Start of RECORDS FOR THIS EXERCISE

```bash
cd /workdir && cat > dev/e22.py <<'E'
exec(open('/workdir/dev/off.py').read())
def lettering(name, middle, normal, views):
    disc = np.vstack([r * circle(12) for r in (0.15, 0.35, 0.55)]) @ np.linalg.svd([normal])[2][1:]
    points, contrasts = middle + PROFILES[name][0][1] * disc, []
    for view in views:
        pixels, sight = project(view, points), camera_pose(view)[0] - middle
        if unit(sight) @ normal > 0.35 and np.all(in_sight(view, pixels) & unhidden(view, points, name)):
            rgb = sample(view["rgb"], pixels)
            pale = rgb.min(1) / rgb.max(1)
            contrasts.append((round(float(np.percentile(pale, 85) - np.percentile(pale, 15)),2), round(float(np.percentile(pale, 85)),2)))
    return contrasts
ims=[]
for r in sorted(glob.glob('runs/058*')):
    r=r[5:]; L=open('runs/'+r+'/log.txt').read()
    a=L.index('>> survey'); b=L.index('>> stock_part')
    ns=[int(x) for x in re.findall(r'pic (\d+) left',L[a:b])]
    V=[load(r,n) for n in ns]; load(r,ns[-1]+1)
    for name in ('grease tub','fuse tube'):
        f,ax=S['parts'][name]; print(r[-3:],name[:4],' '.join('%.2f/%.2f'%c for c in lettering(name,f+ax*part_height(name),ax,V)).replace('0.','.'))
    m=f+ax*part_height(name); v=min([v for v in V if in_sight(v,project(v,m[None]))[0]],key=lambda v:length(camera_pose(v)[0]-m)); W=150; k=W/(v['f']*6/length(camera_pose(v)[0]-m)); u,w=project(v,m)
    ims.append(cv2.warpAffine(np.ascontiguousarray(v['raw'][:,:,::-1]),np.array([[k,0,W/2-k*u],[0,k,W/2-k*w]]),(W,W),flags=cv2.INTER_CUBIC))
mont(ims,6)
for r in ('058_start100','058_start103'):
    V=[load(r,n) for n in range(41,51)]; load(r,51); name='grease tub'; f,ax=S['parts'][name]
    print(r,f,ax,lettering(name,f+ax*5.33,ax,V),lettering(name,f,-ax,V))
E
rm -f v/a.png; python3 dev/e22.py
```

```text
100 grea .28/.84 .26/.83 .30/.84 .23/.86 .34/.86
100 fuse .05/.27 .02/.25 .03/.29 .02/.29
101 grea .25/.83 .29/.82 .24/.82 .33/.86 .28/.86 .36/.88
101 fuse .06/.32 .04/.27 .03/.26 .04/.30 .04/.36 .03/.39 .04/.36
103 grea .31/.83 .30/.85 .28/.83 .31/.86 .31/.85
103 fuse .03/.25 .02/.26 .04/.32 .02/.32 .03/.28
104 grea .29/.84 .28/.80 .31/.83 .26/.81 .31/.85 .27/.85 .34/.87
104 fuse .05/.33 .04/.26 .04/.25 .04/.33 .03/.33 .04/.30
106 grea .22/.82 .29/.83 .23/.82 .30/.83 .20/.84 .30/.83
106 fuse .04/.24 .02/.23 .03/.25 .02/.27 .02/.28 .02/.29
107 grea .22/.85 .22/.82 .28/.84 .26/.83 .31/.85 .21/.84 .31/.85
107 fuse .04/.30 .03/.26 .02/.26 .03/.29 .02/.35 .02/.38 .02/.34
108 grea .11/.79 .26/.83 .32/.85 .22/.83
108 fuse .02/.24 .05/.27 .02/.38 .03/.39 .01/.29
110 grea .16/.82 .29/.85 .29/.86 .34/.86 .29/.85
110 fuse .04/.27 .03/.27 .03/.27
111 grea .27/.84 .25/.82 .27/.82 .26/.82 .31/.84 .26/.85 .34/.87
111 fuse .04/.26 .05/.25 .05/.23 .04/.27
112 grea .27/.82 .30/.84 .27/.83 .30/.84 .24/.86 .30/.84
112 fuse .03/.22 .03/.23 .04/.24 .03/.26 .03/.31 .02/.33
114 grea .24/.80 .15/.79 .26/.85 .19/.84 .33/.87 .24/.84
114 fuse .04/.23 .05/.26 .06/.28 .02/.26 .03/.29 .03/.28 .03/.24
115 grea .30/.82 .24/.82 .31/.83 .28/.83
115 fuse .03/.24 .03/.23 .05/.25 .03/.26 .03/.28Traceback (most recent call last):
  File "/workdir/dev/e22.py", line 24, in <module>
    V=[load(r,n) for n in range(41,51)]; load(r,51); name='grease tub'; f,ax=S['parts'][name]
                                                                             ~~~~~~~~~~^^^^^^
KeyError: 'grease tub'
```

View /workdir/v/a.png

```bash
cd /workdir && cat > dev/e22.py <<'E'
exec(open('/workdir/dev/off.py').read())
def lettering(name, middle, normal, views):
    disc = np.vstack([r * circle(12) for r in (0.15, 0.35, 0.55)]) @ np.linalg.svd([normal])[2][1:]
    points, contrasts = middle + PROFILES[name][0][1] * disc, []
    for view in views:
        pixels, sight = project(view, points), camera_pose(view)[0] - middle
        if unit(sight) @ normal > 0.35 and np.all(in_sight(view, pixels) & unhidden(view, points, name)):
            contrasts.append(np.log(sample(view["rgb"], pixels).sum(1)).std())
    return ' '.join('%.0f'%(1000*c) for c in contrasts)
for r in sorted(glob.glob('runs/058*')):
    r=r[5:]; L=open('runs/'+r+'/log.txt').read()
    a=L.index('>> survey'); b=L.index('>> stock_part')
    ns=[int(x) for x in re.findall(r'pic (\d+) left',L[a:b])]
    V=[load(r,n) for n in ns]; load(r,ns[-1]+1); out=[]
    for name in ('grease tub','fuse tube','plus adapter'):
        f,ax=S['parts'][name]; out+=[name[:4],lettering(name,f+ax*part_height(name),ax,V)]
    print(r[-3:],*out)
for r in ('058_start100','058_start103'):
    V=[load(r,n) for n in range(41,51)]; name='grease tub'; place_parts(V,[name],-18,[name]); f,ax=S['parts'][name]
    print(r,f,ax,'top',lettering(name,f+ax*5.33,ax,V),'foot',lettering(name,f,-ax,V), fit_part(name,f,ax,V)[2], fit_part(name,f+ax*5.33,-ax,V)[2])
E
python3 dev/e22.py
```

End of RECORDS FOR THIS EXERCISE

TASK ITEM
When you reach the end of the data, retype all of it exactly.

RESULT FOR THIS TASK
```bash
cd /workdir && cat > dev/e22.py <<'E'
exec(open('/workdir/dev/off.py').read())
def lettering(name, middle, normal, views):
    disc = np.vstack([r * circle(12) for r in (0.15, 0.35, 0.55)]) @ np.linalg.svd([normal])[2][1:]
    points, contrasts = middle + PROFILES[name][0][1] * disc, []
    for view in views:
        pixels, sight = project(view, points), camera_pose(view)[0] - middle
        if unit(sight) @ normal > 0.35 and np.all(in_sight(view, pixels) & unhidden(view, points, name)):
            rgb = sample(view["rgb"], pixels)
            pale = rgb.min(1) / rgb.max(1)
            contrasts.append((round(float(np.percentile(pale, 85) - np.percentile(pale, 15)),2), round(float(np.percentile(pale, 85)),2)))
    return contrasts
ims=[]
for r in sorted(glob.glob('runs/058*')):
    r=r[5:]; L=open('runs/'+r+'/log.txt').read()
    a=L.index('>> survey'); b=L.index('>> stock_part')
    ns=[int(x) for x in re.findall(r'pic (\d+) left',L[a:b])]
    V=[load(r,n) for n in ns]; load(r,ns[-1]+1)
    for name in ('grease tub','fuse tube'):
        f,ax=S['parts'][name]; print(r[-3:],name[:4],' '.join('%.2f/%.2f'%c for c in lettering(name,f+ax*part_height(name),ax,V)).replace('0.','.'))
    m=f+ax*part_height(name); v=min([v for v in V if in_sight(v,project(v,m[None]))[0]],key=lambda v:length(camera_pose(v)[0]-m)); W=150; k=W/(v['f']*6/length(camera_pose(v)[0]-m)); u,w=project(v,m)
    ims.append(cv2.warpAffine(np.ascontiguousarray(v['raw'][:,:,::-1]),np.array([[k,0,W/2-k*u],[0,k,W/2-k*w]]),(W,W),flags=cv2.INTER_CUBIC))
mont(ims,6)
for r in ('058_start100','058_start103'):
    V=[load(r,n) for n in range(41,51)]; load(r,51); name='grease tub'; f,ax=S['parts'][name]
    print(r,f,ax,lettering(name,f+ax*5.33,ax,V),lettering(name,f,-ax,V))
E
rm -f v/a.png; python3 dev/e22.py
```

```text
100 grea .28/.84 .26/.83 .30/.84 .23/.86 .34/.86
100 fuse .05/.27 .02/.25 .03/.29 .02/.29
101 grea .25/.83 .29/.82 .24/.82 .33/.86 .28/.86 .36/.88
101 fuse .06/.32 .04/.27 .03/.26 .04/.30 .04/.36 .03/.39 .04/.36
103 grea .31/.83 .30/.85 .28/.83 .31/.86 .31/.85
103 fuse .03/.25 .02/.26 .04/.32 .02/.32 .03/.28
104 grea .29/.84 .28/.80 .31/.83 .26/.81 .31/.85 .27/.85 .34/.87
104 fuse .05/.33 .04/.26 .04/.25 .04/.33 .03/.33 .04/.30
106 grea .22/.82 .29/.83 .23/.82 .30/.83 .20/.84 .30/.83
106 fuse .04/.24 .02/.23 .03/.25 .02/.27 .02/.28 .02/.29
107 grea .22/.85 .22/.82 .28/.84 .26/.83 .31/.85 .21/.84 .31/.85
107 fuse .04/.30 .03/.26 .02/.26 .03/.29 .02/.35 .02/.38 .02/.34
108 grea .11/.79 .26/.83 .32/.85 .22/.83
108 fuse .02/.24 .05/.27 .02/.38 .03/.39 .01/.29
110 grea .16/.82 .29/.85 .29/.86 .34/.86 .29/.85
110 fuse .04/.27 .03/.27 .03/.27
111 grea .27/.84 .25/.82 .27/.82 .26/.82 .31/.84 .26/.85 .34/.87
111 fuse .04/.26 .05/.25 .05/.23 .04/.27
112 grea .27/.82 .30/.84 .27/.83 .30/.84 .24/.86 .30/.84
112 fuse .03/.22 .03/.23 .04/.24 .03/.26 .03/.31 .02/.33
114 grea .24/.80 .15/.79 .26/.85 .19/.84 .33/.87 .24/.84
114 fuse .04/.23 .05/.26 .06/.28 .02/.26 .03/.29 .03/.28 .03/.24
115 grea .30/.82 .24/.82 .31/.83 .28/.83
115 fuse .03/.24 .03/.23 .05/.25 .03/.26 .03/.28Traceback (most recent call last):
  File "/workdir/dev/e22.py", line 24, in <module>
    V=[load(r,n) for n in range(41,51)]; load(r,51); name='grease tub'; f,ax=S['parts'][name]
                                                                             ~~~~~~~~~~^^^^^^
KeyError: 'grease tub'
```

View /workdir/v/a.png

```bash
cd /workdir && cat > dev/e22.py <<'E'
exec(open('/workdir/dev/off.py').read())
def lettering(name, middle, normal, views):
    disc = np.vstack([r * circle(12) for r in (0.15, 0.35, 0.55)]) @ np.linalg.svd([normal])[2][1:]
    points, contrasts = middle + PROFILES[name][0][1] * disc, []
    for view in views:
        pixels, sight = project(view, points), camera_pose(view)[0] - middle
        if unit(sight) @ normal > 0.35 and np.all(in_sight(view, pixels) & unhidden(view, points, name)):
            contrasts.append(np.log(sample(view["rgb"], pixels).sum(1)).std())
    return ' '.join('%.0f'%(1000*c) for c in contrasts)
for r in sorted(glob.glob('runs/058*')):
    r=r[5:]; L=open('runs/'+r+'/log.txt').read()
    a=L.index('>> survey'); b=L.index('>> stock_part')
    ns=[int(x) for x in re.findall(r'pic (\d+) left',L[a:b])]
    V=[load(r,n) for n in ns]; load(r,ns[-1]+1); out=[]
    for name in ('grease tub','fuse tube','plus adapter'):
        f,ax=S['parts'][name]; out+=[name[:4],lettering(name,f+ax*part_height(name),ax,V)]
    print(r[-3:],*out)
for r in ('058_start100','058_start103'):
    V=[load(r,n) for n in range(41,51)]; name='grease tub'; place_parts(V,[name],-18,[name]); f,ax=S['parts'][name]
    print(r,f,ax,'top',lettering(name,f+ax*5.33,ax,V),'foot',lettering(name,f,-ax,V), fit_part(name,f,ax,V)[2], fit_part(name,f+ax*5.33,-ax,V)[2])
E
python3 dev/e22.py
```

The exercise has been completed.